Remember our discussion of how rule-based programming is poorly suited to tasks where the rules are hard to state? Well, that applies to tasks involving a lot of tacit knowledge. If no one, not even an expert, can tell you precisely what steps to take to replicate their results, then no one is going to be able to program a computer to do it either.

But ML and generative AI don’t face this restriction. With data sets that are big enough and rich enough, the algorithms might be able to capture some of the tacit knowledge expert contact center agents have, e.g. how they phrase replies to customers.

This is suggested by the study’s results. By analyzing the text of customer-agent interactions, the authors found that novice agents using generative AI were able to sound more like experienced agents, which contributed to their success.

4. Access to Generative AI Changed the Way the Organization Functioned

Organizations are profoundly shaped by their workers, and we should expect to see organization-level changes when a new technology dramatically changes how employees operate.

Two major findings from the study were that employee turnover was markedly reduced and there were far fewer customers “escalating” an issue by asking to speak to a supervisor. This could be because agents using generative AI were overall treated much better by customers (who have been known to become frustrated and irate), leading to less stress.

The Contact Center of the Future

Generative AI has already impacted many domains, and this trend will likely only continue going forward. “Generative AI At Work” provides a fascinating glimpse into the way that this technology changed a large contact center by boosting productivity among the least-skilled agents, helping disseminate the hard-won experience of the most-skilled agents, and overall reducing turnover and dissatisfaction.

If this piece has piqued your curiosity about how you can use advanced AI tools for customer-facing applications, schedule a demo of the Quiq conversational CX platform today.

From resolving customer complaints with chatbots to automated text-message follow-ups, we’ve worked hard to build a best-in-class solution for businesses that want to scale with AI.

Let’s see what we can do for you!

[1] See e.g. this quote: “Our paper is related to a large literature on the impact of various forms of technological adoption on worker productivity and the organization of work (e.g.
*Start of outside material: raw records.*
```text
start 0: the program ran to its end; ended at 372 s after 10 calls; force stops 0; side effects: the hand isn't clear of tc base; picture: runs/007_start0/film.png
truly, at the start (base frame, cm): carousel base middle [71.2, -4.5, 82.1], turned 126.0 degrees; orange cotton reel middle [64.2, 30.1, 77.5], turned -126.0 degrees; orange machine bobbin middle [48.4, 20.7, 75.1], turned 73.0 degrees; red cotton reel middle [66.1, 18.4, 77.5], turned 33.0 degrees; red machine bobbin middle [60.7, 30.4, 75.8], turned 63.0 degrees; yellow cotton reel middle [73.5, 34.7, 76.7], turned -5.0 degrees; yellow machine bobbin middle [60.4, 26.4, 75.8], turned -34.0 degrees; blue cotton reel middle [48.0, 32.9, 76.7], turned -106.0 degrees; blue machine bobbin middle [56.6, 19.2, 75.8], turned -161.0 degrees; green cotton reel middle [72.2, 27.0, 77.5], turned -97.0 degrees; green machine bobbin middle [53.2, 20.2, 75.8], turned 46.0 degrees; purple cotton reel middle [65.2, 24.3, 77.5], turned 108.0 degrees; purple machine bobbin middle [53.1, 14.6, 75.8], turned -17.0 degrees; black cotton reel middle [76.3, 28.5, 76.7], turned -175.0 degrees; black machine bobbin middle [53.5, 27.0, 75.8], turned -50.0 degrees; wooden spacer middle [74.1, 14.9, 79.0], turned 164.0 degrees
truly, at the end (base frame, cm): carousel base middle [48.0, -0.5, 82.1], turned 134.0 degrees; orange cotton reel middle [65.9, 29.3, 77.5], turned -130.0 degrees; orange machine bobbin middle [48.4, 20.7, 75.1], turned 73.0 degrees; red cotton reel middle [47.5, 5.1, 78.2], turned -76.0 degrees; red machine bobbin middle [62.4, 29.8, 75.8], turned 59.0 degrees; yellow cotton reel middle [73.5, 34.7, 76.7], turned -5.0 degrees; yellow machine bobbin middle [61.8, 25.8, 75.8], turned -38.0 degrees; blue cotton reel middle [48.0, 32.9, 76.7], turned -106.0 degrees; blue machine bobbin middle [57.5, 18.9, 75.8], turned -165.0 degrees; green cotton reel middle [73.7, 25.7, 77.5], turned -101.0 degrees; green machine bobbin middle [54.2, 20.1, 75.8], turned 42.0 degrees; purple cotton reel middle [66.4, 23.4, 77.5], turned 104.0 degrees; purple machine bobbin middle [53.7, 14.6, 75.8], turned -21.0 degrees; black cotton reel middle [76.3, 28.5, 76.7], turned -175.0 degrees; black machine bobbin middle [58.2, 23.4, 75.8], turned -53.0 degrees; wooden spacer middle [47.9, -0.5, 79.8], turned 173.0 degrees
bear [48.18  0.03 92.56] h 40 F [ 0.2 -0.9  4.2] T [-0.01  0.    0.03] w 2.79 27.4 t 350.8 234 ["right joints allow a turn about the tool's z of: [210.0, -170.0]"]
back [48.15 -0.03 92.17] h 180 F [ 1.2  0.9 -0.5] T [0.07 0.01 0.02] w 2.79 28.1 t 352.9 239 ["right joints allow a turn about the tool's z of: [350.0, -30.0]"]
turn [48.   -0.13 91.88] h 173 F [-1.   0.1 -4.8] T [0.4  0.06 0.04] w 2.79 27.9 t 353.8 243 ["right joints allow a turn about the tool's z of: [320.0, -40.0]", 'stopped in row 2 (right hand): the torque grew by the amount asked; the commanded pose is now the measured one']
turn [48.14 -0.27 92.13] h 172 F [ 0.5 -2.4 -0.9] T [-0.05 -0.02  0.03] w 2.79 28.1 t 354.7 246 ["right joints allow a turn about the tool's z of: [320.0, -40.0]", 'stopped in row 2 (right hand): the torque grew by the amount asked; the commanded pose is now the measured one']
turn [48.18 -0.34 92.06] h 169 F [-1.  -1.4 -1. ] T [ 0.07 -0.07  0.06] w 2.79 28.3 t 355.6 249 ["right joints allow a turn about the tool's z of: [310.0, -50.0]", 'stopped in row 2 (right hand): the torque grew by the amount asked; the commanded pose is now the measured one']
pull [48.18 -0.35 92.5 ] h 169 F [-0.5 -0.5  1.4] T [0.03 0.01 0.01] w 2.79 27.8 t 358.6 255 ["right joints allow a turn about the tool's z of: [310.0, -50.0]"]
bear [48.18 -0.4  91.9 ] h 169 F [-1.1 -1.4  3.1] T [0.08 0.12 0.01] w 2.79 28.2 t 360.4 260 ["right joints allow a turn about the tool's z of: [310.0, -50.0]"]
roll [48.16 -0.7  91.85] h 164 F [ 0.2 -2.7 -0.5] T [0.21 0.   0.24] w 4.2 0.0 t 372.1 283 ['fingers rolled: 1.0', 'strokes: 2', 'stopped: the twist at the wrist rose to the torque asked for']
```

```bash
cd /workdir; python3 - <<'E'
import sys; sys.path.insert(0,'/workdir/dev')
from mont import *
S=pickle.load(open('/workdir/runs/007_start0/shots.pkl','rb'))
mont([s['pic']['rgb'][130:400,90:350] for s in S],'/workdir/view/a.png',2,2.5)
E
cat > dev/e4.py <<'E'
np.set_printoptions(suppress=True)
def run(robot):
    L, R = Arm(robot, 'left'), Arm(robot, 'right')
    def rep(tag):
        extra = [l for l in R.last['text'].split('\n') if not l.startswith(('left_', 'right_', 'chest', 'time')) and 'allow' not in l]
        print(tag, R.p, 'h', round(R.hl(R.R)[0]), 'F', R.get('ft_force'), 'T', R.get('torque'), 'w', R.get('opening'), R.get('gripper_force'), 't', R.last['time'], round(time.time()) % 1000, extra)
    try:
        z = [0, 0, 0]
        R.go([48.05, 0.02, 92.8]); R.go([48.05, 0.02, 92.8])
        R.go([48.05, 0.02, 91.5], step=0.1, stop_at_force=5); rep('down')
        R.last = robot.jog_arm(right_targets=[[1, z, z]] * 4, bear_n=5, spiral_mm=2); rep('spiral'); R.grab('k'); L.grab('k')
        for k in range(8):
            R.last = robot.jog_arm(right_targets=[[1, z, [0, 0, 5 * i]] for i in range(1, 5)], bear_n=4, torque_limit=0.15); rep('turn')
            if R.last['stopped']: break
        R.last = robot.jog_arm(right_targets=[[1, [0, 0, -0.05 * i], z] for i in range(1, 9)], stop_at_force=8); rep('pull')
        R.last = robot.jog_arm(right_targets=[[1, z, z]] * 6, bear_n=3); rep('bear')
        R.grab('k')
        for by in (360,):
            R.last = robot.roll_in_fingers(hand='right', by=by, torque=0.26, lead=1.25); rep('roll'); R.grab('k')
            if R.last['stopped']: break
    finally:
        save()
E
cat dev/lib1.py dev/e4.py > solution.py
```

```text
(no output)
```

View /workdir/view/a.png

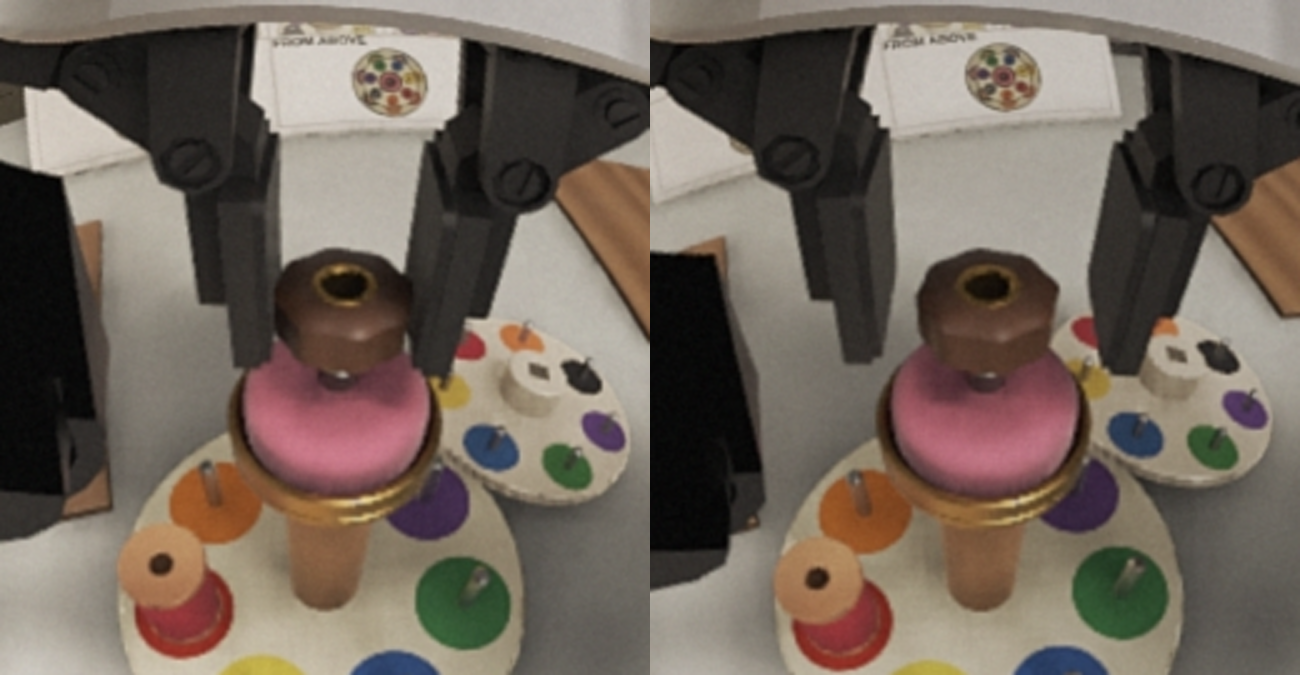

Rosen, 1981; Autor et al., 1998; Athey and Stern, 2002; Bresnahan et al., 2002; Bartel et al., 2007; Acemoglu et al., 2007; Hoffman et al., 2017; Bloom et al., 2014; Michaels et al., 2014; Garicano and Rossi-Hansberg, 2015; Acemoglu and Restrepo, 2020). Many of these studies, particularly those focused on information technologies, find evidence that IT complements higher-skill workers (Akerman et al., 2015; Taniguchi and Yamada, 2022). Bartel et al. (2007) shows that firms that adopt IT tend to use more skilled labor and increase skill requirements for their workers. Acemoglu and Restrepo (2020) study the diffusion of robots and find that the negative employment effects of robots are most pronounced for workers in blue-collar occupations and those with less than a college education. In contrast, we study a different type of technology—generative AI—and find evidence that it most effectively augments lower-skill workers.”